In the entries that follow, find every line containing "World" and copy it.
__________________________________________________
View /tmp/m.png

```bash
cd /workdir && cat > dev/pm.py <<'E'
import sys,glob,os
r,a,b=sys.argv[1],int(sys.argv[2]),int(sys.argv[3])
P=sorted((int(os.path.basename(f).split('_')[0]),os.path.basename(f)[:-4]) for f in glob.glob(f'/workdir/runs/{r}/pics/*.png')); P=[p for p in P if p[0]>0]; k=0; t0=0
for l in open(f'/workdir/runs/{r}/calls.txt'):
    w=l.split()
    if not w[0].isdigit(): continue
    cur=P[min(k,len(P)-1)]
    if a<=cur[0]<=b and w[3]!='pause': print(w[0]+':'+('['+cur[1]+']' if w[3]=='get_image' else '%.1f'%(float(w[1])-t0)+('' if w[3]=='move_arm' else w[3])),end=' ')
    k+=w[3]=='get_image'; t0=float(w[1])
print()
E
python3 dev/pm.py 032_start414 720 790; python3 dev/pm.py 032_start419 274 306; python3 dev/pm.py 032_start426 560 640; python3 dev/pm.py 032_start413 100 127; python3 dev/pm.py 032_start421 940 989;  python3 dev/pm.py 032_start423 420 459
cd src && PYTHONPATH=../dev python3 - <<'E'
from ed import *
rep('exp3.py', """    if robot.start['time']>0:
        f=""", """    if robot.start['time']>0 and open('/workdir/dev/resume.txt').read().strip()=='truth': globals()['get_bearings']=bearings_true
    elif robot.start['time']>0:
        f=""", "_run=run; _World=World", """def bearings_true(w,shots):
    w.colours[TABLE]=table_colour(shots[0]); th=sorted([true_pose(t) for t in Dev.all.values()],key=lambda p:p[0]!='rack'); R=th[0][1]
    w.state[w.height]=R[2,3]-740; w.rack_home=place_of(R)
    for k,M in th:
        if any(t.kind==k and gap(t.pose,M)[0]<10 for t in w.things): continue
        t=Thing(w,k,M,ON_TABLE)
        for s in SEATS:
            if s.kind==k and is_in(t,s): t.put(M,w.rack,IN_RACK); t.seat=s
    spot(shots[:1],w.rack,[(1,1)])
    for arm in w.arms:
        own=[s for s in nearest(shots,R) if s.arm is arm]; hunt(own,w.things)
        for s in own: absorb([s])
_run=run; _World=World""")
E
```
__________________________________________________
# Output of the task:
        f=""", "_run=run; _World=World", """def bearings_true(w,shots):
_run=run; _World=World""")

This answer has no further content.